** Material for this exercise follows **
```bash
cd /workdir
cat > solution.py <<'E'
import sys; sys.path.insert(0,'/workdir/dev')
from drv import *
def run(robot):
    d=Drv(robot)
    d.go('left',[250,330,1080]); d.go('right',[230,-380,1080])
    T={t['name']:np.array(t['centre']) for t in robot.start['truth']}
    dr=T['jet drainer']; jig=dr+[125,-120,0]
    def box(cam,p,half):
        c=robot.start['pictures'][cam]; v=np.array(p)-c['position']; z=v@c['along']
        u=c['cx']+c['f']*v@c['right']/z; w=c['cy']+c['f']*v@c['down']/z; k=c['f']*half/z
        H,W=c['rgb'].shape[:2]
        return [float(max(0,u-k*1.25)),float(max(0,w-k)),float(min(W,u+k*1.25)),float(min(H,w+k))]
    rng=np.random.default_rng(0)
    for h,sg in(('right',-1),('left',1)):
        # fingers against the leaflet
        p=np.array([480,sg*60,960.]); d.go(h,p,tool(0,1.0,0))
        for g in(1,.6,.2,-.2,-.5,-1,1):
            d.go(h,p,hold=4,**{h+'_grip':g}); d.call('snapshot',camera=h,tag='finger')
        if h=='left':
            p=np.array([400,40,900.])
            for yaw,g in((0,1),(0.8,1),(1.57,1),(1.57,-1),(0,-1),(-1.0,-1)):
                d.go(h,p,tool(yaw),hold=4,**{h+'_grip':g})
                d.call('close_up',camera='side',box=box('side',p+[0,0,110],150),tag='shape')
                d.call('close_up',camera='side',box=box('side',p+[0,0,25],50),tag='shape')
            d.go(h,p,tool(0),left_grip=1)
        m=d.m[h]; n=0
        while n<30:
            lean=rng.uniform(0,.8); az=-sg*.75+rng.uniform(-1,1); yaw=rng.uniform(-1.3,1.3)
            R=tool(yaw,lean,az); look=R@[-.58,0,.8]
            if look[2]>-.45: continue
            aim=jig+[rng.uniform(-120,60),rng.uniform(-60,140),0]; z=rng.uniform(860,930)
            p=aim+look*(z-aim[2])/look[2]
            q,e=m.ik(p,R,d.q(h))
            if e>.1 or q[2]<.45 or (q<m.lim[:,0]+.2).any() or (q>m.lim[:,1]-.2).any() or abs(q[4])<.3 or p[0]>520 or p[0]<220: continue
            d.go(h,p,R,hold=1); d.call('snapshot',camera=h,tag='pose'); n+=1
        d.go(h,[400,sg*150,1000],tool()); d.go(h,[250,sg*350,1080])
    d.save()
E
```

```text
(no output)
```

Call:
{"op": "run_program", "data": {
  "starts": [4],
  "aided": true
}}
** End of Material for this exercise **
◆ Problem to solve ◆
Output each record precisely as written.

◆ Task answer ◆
```bash
cd /workdir
cat > solution.py <<'E'
import sys; sys.path.insert(0,'/workdir/dev')
from drv import *
def run(robot):
    d=Drv(robot)
    d.go('left',[250,330,1080]); d.go('right',[230,-380,1080])
    T={t['name']:np.array(t['centre']) for t in robot.start['truth']}
    dr=T['jet drainer']; jig=dr+[125,-120,0]
    def box(cam,p,half):
        c=robot.start['pictures'][cam]; v=np.array(p)-c['position']; z=v@c['along']
        u=c['cx']+c['f']*v@c['right']/z; w=c['cy']+c['f']*v@c['down']/z; k=c['f']*half/z
        H,W=c['rgb'].shape[:2]
        return [float(max(0,u-k*1.25)),float(max(0,w-k)),float(min(W,u+k*1.25)),float(min(H,w+k))]
    rng=np.random.default_rng(0)
    for h,sg in(('right',-1),('left',1)):
        # fingers against the leaflet
        p=np.array([480,sg*60,960.]); d.go(h,p,tool(0,1.0,0))
        for g in(1,.6,.2,-.2,-.5,-1,1):
            d.go(h,p,hold=4,**{h+'_grip':g}); d.call('snapshot',camera=h,tag='finger')
        if h=='left':
            p=np.array([400,40,900.])
            for yaw,g in((0,1),(0.8,1),(1.57,1),(1.57,-1),(0,-1),(-1.0,-1)):
                d.go(h,p,tool(yaw),hold=4,**{h+'_grip':g})
                d.call('close_up',camera='side',box=box('side',p+[0,0,110],150),tag='shape')
                d.call('close_up',camera='side',box=box('side',p+[0,0,25],50),tag='shape')
            d.go(h,p,tool(0),left_grip=1)
        m=d.m[h]; n=0
        while n<30:
            lean=rng.uniform(0,.8); az=-sg*.75+rng.uniform(-1,1); yaw=rng.uniform(-1.3,1.3)
            R=tool(yaw,lean,az); look=R@[-.58,0,.8]
            if look[2]>-.45: continue
            aim=jig+[rng.uniform(-120,60),rng.uniform(-60,140),0]; z=rng.uniform(860,930)
            p=aim+look*(z-aim[2])/look[2]
            q,e=m.ik(p,R,d.q(h))
            if e>.1 or q[2]<.45 or (q<m.lim[:,0]+.2).any() or (q>m.lim[:,1]-.2).any() or abs(q[4])<.3 or p[0]>520 or p[0]<220: continue
            d.go(h,p,R,hold=1); d.call('snapshot',camera=h,tag='pose'); n+=1
        d.go(h,[400,sg*150,1000],tool()); d.go(h,[250,sg*350,1080])
    d.save()
E
```

```text
(no output)
```

Call:
{"op": "run_program", "data": {
  "starts": [4],
  "aided": true
}}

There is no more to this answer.